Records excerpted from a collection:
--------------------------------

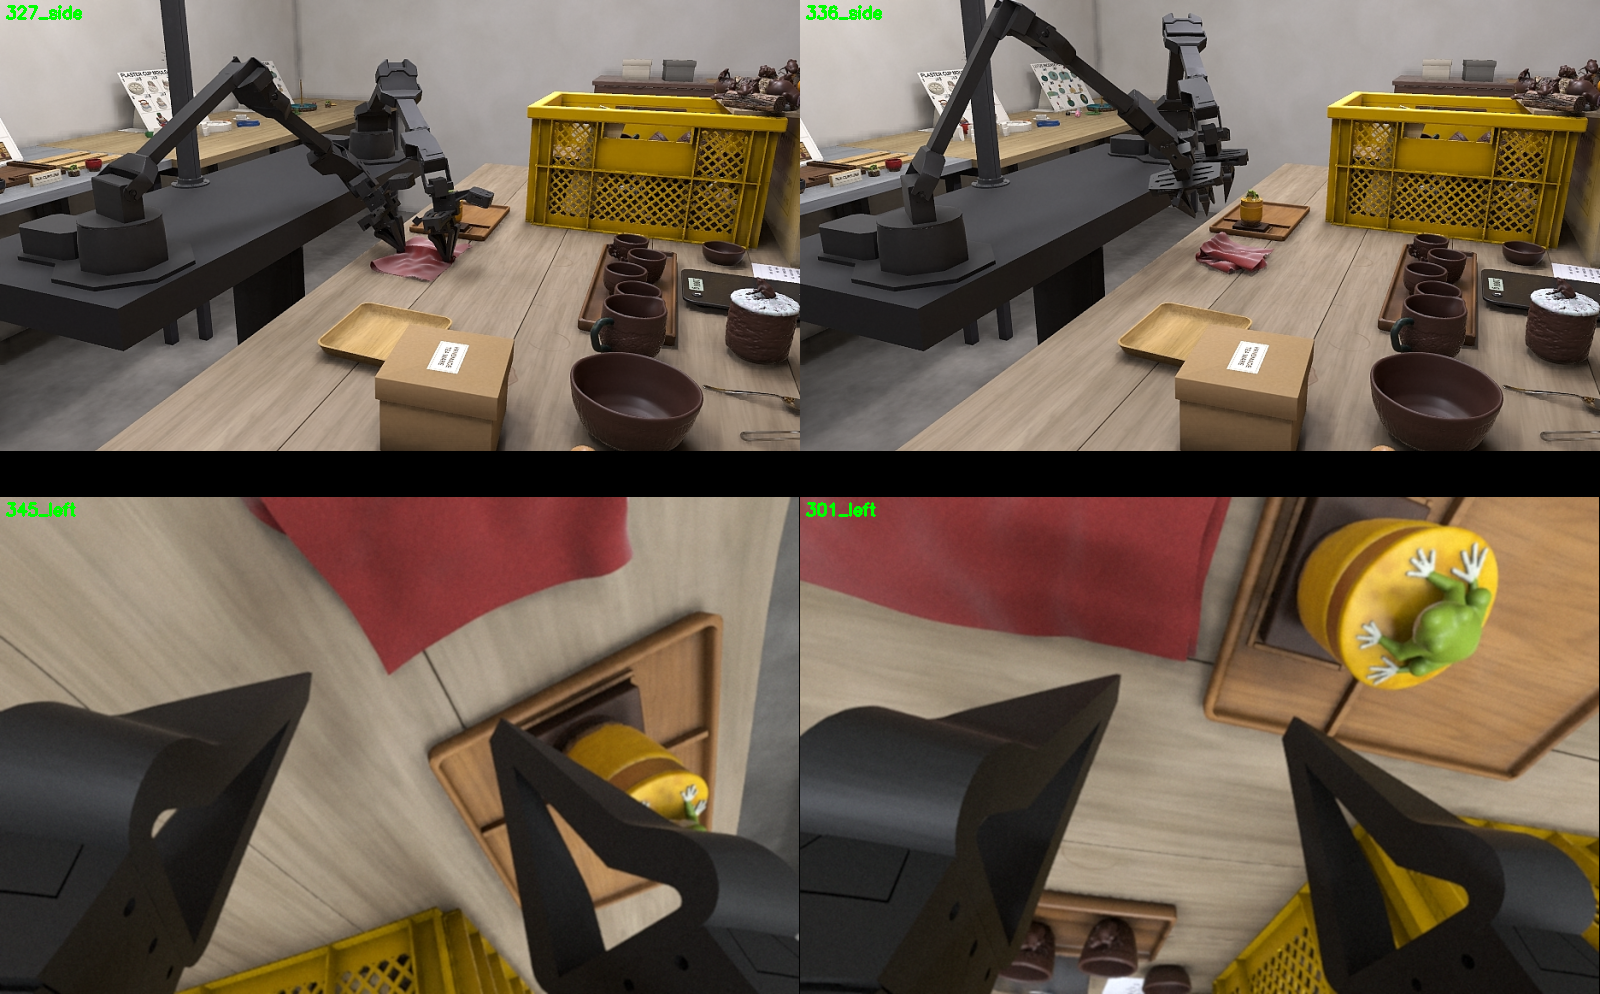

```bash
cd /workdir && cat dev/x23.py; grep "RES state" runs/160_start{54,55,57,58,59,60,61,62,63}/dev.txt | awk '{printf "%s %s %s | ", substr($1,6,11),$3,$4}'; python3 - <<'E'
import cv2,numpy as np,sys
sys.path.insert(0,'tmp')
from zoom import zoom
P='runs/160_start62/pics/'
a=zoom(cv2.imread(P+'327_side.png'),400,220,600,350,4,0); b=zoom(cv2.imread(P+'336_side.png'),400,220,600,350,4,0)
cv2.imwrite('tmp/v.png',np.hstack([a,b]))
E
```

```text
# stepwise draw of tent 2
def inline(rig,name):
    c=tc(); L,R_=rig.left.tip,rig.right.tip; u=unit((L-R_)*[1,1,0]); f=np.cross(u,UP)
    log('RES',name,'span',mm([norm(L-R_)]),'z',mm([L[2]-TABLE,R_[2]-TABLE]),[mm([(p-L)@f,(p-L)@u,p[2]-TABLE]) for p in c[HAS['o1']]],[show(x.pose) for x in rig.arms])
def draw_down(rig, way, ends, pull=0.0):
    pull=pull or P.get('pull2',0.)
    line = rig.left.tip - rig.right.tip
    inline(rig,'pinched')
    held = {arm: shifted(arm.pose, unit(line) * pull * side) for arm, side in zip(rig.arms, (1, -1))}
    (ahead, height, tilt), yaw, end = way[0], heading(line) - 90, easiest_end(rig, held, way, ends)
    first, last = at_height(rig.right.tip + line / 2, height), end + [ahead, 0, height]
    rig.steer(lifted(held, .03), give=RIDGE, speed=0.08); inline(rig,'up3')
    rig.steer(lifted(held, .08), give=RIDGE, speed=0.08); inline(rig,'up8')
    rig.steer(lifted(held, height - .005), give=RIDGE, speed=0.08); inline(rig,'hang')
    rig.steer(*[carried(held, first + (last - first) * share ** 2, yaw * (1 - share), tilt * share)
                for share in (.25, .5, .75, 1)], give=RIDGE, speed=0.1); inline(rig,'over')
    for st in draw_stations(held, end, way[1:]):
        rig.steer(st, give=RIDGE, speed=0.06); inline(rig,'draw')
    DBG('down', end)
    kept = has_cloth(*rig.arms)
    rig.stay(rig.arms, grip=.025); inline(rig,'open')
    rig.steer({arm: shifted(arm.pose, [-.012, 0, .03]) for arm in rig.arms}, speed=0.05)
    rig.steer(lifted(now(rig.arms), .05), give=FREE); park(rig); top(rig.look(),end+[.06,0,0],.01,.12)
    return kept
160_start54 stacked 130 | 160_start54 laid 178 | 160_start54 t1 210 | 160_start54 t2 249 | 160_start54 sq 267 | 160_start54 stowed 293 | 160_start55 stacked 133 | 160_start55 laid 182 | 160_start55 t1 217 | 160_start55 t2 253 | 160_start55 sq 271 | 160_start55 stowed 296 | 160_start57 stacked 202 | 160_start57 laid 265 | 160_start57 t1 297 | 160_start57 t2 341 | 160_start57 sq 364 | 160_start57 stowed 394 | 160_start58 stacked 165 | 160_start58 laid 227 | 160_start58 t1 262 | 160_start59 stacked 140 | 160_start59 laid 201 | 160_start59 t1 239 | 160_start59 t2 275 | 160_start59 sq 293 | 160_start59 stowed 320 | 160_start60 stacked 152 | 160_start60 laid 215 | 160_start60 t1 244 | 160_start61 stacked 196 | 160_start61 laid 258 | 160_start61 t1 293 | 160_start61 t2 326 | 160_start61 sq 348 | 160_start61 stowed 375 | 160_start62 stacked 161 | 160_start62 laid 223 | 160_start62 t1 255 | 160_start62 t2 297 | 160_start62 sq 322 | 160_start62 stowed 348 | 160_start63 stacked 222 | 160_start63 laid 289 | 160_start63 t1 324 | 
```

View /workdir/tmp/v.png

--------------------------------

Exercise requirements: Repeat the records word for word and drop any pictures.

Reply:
```bash
cd /workdir && cat dev/x23.py; grep "RES state" runs/160_start{54,55,57,58,59,60,61,62,63}/dev.txt | awk '{printf "%s %s %s | ", substr($1,6,11),$3,$4}'; python3 - <<'E'
import cv2,numpy as np,sys
sys.path.insert(0,'tmp')
from zoom import zoom
P='runs/160_start62/pics/'
a=zoom(cv2.imread(P+'327_side.png'),400,220,600,350,4,0); b=zoom(cv2.imread(P+'336_side.png'),400,220,600,350,4,0)
cv2.imwrite('tmp/v.png',np.hstack([a,b]))
E
```

```text
# stepwise draw of tent 2
def inline(rig,name):
    c=tc(); L,R_=rig.left.tip,rig.right.tip; u=unit((L-R_)*[1,1,0]); f=np.cross(u,UP)
    log('RES',name,'span',mm([norm(L-R_)]),'z',mm([L[2]-TABLE,R_[2]-TABLE]),[mm([(p-L)@f,(p-L)@u,p[2]-TABLE]) for p in c[HAS['o1']]],[show(x.pose) for x in rig.arms])
def draw_down(rig, way, ends, pull=0.0):
    pull=pull or P.get('pull2',0.)
    line = rig.left.tip - rig.right.tip
    inline(rig,'pinched')
    held = {arm: shifted(arm.pose, unit(line) * pull * side) for arm, side in zip(rig.arms, (1, -1))}
    (ahead, height, tilt), yaw, end = way[0], heading(line) - 90, easiest_end(rig, held, way, ends)
    first, last = at_height(rig.right.tip + line / 2, height), end + [ahead, 0, height]
    rig.steer(lifted(held, .03), give=RIDGE, speed=0.08); inline(rig,'up3')
    rig.steer(lifted(held, .08), give=RIDGE, speed=0.08); inline(rig,'up8')
    rig.steer(lifted(held, height - .005), give=RIDGE, speed=0.08); inline(rig,'hang')
    rig.steer(*[carried(held, first + (last - first) * share ** 2, yaw * (1 - share), tilt * share)
                for share in (.25, .5, .75, 1)], give=RIDGE, speed=0.1); inline(rig,'over')
    for st in draw_stations(held, end, way[1:]):
        rig.steer(st, give=RIDGE, speed=0.06); inline(rig,'draw')
    DBG('down', end)
    kept = has_cloth(*rig.arms)
    rig.stay(rig.arms, grip=.025); inline(rig,'open')
    rig.steer({arm: shifted(arm.pose, [-.012, 0, .03]) for arm in rig.arms}, speed=0.05)
    rig.steer(lifted(now(rig.arms), .05), give=FREE); park(rig); top(rig.look(),end+[.06,0,0],.01,.12)
    return kept
160_start54 stacked 130 | 160_start54 laid 178 | 160_start54 t1 210 | 160_start54 t2 249 | 160_start54 sq 267 | 160_start54 stowed 293 | 160_start55 stacked 133 | 160_start55 laid 182 | 160_start55 t1 217 | 160_start55 t2 253 | 160_start55 sq 271 | 160_start55 stowed 296 | 160_start57 stacked 202 | 160_start57 laid 265 | 160_start57 t1 297 | 160_start57 t2 341 | 160_start57 sq 364 | 160_start57 stowed 394 | 160_start58 stacked 165 | 160_start58 laid 227 | 160_start58 t1 262 | 160_start59 stacked 140 | 160_start59 laid 201 | 160_start59 t1 239 | 160_start59 t2 275 | 160_start59 sq 293 | 160_start59 stowed 320 | 160_start60 stacked 152 | 160_start60 laid 215 | 160_start60 t1 244 | 160_start61 stacked 196 | 160_start61 laid 258 | 160_start61 t1 293 | 160_start61 t2 326 | 160_start61 sq 348 | 160_start61 stowed 375 | 160_start62 stacked 161 | 160_start62 laid 223 | 160_start62 t1 255 | 160_start62 t2 297 | 160_start62 sq 322 | 160_start62 stowed 348 | 160_start63 stacked 222 | 160_start63 laid 289 | 160_start63 t1 324 | 
```

View /workdir/tmp/v.png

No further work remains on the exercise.